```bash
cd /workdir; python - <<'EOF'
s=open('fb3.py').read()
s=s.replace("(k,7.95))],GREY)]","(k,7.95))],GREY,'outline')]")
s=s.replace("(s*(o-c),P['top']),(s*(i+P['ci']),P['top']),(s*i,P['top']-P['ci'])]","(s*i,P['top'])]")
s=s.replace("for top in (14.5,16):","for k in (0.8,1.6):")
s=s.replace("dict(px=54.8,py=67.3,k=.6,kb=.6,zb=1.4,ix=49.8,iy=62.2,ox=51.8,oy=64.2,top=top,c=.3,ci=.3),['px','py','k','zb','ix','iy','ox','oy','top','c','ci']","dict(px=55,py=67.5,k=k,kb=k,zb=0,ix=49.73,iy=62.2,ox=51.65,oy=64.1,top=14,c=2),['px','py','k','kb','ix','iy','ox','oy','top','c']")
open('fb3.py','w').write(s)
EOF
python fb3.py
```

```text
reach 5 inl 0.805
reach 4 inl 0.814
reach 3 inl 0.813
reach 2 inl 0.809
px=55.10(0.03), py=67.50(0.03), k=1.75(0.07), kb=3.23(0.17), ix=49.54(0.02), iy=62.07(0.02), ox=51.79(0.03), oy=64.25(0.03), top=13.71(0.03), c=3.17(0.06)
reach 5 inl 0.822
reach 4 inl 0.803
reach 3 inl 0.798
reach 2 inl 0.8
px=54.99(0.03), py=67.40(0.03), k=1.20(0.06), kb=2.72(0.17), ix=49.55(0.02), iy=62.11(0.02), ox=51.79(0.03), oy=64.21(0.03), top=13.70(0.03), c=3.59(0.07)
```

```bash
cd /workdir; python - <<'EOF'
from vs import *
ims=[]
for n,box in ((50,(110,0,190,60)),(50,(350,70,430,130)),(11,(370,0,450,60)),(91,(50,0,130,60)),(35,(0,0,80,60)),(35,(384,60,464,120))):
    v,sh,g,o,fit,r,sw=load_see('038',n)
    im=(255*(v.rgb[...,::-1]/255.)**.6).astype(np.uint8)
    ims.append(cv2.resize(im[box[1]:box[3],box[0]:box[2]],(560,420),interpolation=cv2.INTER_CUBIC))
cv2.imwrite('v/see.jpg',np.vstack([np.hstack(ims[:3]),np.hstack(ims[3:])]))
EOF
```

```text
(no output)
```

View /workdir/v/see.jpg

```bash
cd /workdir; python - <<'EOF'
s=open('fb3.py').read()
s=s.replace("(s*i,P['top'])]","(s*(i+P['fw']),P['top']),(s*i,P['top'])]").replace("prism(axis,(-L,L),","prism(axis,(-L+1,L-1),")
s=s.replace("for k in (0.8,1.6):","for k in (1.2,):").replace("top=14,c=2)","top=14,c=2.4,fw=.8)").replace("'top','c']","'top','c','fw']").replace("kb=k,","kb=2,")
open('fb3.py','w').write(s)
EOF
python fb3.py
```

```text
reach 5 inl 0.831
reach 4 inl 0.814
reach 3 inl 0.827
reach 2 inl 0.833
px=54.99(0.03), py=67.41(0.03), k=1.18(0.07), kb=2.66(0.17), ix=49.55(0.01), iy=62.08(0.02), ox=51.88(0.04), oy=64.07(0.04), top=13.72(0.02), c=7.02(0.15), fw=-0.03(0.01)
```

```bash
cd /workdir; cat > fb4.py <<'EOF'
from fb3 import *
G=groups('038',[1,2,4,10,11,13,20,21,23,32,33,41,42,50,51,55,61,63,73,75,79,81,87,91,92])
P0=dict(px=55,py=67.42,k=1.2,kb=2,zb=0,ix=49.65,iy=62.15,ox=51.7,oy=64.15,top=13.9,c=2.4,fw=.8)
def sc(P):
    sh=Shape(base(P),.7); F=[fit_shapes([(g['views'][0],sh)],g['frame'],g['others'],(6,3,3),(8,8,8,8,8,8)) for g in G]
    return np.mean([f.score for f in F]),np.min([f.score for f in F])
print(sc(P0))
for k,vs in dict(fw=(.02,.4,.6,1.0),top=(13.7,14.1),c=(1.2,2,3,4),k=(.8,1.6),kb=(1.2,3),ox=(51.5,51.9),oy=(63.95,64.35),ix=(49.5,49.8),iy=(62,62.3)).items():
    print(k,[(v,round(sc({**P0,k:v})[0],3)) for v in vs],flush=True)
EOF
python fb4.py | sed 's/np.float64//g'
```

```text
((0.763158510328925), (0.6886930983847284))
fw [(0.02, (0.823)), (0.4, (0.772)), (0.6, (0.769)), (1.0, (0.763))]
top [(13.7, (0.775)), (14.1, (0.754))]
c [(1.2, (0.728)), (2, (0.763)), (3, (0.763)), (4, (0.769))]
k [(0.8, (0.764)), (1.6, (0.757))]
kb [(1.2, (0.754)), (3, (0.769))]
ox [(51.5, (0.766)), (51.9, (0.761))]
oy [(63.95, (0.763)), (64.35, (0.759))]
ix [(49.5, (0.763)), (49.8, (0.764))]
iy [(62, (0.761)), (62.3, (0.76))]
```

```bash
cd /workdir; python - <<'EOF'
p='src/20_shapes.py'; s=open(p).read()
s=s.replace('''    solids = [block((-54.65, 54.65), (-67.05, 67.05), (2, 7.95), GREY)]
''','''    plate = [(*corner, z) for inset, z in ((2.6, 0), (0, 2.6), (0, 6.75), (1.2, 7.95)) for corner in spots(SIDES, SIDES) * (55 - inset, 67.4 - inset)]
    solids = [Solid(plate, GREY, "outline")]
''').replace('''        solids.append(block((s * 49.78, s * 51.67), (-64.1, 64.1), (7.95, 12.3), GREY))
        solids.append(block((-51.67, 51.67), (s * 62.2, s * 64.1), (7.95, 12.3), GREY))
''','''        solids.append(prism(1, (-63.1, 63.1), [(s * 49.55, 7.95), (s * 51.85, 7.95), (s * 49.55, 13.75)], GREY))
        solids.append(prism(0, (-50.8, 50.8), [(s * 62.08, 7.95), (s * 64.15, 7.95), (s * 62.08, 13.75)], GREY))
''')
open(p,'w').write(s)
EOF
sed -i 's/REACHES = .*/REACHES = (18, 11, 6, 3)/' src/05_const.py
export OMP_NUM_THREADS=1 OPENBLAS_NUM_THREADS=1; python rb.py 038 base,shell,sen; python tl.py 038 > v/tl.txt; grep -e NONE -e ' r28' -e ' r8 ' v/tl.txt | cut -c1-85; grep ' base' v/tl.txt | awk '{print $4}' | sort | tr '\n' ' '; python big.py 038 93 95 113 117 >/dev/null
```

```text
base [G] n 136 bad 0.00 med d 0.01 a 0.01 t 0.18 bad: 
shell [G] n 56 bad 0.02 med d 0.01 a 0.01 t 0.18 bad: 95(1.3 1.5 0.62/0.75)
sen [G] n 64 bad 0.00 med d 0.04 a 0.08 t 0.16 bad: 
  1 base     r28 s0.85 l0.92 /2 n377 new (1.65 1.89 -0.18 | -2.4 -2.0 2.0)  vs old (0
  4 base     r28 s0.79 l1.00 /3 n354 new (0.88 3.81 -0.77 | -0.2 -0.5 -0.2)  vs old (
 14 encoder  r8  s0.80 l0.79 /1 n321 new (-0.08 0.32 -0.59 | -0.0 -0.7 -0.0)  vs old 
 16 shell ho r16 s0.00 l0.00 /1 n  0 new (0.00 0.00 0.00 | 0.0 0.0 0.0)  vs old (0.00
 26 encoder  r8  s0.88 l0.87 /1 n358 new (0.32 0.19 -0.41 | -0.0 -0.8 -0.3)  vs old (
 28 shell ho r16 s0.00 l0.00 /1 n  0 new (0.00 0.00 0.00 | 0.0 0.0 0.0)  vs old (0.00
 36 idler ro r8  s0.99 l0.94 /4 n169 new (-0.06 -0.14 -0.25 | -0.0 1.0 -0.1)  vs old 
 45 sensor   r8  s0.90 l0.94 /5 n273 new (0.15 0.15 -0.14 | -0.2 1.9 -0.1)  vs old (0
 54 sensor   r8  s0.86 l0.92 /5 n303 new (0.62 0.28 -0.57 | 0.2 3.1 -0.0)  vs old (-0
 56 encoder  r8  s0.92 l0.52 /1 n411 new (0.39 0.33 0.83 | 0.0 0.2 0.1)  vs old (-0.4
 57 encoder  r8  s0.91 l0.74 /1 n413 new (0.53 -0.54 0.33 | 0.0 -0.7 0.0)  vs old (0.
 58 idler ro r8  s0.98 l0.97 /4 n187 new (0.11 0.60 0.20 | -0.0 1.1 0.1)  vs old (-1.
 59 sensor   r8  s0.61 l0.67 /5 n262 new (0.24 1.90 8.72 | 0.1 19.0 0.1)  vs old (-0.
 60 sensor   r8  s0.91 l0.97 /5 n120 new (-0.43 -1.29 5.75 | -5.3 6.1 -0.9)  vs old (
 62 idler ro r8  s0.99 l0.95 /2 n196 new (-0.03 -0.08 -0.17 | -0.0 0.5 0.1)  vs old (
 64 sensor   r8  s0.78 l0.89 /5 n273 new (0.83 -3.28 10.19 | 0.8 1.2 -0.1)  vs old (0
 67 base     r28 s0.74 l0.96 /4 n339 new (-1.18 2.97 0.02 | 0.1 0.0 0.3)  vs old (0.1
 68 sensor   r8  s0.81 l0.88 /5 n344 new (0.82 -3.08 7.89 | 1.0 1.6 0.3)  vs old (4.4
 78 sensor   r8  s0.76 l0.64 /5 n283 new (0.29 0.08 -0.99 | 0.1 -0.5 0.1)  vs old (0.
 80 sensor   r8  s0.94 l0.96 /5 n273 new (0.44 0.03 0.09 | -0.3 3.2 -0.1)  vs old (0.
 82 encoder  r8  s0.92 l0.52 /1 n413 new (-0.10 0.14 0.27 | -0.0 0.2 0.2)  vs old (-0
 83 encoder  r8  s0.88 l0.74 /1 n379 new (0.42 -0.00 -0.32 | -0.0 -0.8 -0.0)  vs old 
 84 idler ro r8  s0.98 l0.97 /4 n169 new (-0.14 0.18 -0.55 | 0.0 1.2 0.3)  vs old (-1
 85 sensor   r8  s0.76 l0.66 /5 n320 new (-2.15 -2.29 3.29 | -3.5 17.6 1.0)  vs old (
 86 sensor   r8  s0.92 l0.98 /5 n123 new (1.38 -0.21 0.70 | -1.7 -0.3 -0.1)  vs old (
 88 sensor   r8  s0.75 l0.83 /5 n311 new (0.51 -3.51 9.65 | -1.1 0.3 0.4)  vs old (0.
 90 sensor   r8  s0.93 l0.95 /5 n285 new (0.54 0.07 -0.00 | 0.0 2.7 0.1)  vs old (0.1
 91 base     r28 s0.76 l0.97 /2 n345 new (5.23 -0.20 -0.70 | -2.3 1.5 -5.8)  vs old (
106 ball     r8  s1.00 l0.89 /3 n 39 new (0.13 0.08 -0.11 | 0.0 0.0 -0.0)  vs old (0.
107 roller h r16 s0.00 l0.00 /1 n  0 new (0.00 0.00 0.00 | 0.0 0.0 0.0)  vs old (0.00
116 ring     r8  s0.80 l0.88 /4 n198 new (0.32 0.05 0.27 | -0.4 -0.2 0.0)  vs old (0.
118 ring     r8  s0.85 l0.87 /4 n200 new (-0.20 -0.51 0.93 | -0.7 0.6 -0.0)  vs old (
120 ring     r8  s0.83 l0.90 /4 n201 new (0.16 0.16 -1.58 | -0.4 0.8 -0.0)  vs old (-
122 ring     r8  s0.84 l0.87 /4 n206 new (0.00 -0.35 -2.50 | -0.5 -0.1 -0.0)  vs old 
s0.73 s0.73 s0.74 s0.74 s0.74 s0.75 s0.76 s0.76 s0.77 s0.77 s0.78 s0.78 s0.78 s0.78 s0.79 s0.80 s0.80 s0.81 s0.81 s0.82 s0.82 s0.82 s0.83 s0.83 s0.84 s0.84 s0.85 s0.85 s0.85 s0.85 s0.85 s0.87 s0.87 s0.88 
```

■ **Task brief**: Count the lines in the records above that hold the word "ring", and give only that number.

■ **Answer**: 4